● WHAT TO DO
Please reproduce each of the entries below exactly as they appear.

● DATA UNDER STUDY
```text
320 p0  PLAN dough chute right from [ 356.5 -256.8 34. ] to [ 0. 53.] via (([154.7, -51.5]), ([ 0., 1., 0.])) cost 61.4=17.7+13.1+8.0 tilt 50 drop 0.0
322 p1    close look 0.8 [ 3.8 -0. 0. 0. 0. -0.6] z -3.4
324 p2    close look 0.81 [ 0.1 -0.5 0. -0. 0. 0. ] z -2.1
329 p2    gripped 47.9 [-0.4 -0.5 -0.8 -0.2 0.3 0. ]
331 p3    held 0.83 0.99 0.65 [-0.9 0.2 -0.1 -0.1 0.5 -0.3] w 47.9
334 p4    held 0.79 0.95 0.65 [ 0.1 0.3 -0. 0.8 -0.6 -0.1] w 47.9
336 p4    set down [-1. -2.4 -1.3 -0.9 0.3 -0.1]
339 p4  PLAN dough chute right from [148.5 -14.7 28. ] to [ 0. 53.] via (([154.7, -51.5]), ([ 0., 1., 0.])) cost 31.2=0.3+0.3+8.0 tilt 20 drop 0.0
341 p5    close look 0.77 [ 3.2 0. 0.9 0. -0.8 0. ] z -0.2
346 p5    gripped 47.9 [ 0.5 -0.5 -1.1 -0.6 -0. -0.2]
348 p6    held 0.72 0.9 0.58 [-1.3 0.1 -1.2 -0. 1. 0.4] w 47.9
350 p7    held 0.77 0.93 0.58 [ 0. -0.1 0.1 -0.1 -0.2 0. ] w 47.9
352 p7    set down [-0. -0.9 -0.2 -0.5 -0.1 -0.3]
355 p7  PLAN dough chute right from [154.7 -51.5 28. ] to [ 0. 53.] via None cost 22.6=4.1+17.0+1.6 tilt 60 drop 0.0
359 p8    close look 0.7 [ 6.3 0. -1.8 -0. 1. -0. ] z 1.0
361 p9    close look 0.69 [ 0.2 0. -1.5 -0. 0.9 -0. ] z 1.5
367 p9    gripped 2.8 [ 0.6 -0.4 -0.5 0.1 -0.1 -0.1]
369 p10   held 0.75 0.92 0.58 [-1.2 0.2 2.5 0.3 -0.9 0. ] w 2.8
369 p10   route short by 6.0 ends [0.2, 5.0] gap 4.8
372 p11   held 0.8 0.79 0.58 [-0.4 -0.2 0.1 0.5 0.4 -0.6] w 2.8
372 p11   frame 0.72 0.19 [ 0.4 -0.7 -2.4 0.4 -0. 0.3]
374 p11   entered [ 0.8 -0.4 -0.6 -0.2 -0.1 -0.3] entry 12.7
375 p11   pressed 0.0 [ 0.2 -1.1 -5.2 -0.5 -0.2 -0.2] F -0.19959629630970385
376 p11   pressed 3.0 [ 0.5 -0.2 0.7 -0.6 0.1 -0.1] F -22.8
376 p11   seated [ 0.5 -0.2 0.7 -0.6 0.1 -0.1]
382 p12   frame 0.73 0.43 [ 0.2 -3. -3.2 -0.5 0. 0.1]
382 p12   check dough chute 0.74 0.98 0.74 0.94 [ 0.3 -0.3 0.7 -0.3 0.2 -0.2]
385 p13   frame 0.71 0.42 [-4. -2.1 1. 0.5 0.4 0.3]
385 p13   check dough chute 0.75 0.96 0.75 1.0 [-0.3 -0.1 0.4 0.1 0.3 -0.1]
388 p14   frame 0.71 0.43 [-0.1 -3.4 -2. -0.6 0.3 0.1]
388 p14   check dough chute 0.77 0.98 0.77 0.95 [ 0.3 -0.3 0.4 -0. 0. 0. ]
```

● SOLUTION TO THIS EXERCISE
```text
320 p0  PLAN dough chute right from [ 356.5 -256.8 34. ] to [ 0. 53.] via (([154.7, -51.5]), ([ 0., 1., 0.])) cost 61.4=17.7+13.1+8.0 tilt 50 drop 0.0
322 p1    close look 0.8 [ 3.8 -0. 0. 0. 0. -0.6] z -3.4
324 p2    close look 0.81 [ 0.1 -0.5 0. -0. 0. 0. ] z -2.1
329 p2    gripped 47.9 [-0.4 -0.5 -0.8 -0.2 0.3 0. ]
331 p3    held 0.83 0.99 0.65 [-0.9 0.2 -0.1 -0.1 0.5 -0.3] w 47.9
334 p4    held 0.79 0.95 0.65 [ 0.1 0.3 -0. 0.8 -0.6 -0.1] w 47.9
336 p4    set down [-1. -2.4 -1.3 -0.9 0.3 -0.1]
339 p4  PLAN dough chute right from [148.5 -14.7 28. ] to [ 0. 53.] via (([154.7, -51.5]), ([ 0., 1., 0.])) cost 31.2=0.3+0.3+8.0 tilt 20 drop 0.0
341 p5    close look 0.77 [ 3.2 0. 0.9 0. -0.8 0. ] z -0.2
346 p5    gripped 47.9 [ 0.5 -0.5 -1.1 -0.6 -0. -0.2]
348 p6    held 0.72 0.9 0.58 [-1.3 0.1 -1.2 -0. 1. 0.4] w 47.9
350 p7    held 0.77 0.93 0.58 [ 0. -0.1 0.1 -0.1 -0.2 0. ] w 47.9
352 p7    set down [-0. -0.9 -0.2 -0.5 -0.1 -0.3]
355 p7  PLAN dough chute right from [154.7 -51.5 28. ] to [ 0. 53.] via None cost 22.6=4.1+17.0+1.6 tilt 60 drop 0.0
359 p8    close look 0.7 [ 6.3 0. -1.8 -0. 1. -0. ] z 1.0
361 p9    close look 0.69 [ 0.2 0. -1.5 -0. 0.9 -0. ] z 1.5
367 p9    gripped 2.8 [ 0.6 -0.4 -0.5 0.1 -0.1 -0.1]
369 p10   held 0.75 0.92 0.58 [-1.2 0.2 2.5 0.3 -0.9 0. ] w 2.8
369 p10   route short by 6.0 ends [0.2, 5.0] gap 4.8
372 p11   held 0.8 0.79 0.58 [-0.4 -0.2 0.1 0.5 0.4 -0.6] w 2.8
372 p11   frame 0.72 0.19 [ 0.4 -0.7 -2.4 0.4 -0. 0.3]
374 p11   entered [ 0.8 -0.4 -0.6 -0.2 -0.1 -0.3] entry 12.7
375 p11   pressed 0.0 [ 0.2 -1.1 -5.2 -0.5 -0.2 -0.2] F -0.19959629630970385
376 p11   pressed 3.0 [ 0.5 -0.2 0.7 -0.6 0.1 -0.1] F -22.8
376 p11   seated [ 0.5 -0.2 0.7 -0.6 0.1 -0.1]
382 p12   frame 0.73 0.43 [ 0.2 -3. -3.2 -0.5 0. 0.1]
382 p12   check dough chute 0.74 0.98 0.74 0.94 [ 0.3 -0.3 0.7 -0.3 0.2 -0.2]
385 p13   frame 0.71 0.42 [-4. -2.1 1. 0.5 0.4 0.3]
385 p13   check dough chute 0.75 0.96 0.75 1.0 [-0.3 -0.1 0.4 0.1 0.3 -0.1]
388 p14   frame 0.71 0.43 [-0.1 -3.4 -2. -0.6 0.3 0.1]
388 p14   check dough chute 0.77 0.98 0.77 0.95 [ 0.3 -0.3 0.4 -0. 0. 0. ]
```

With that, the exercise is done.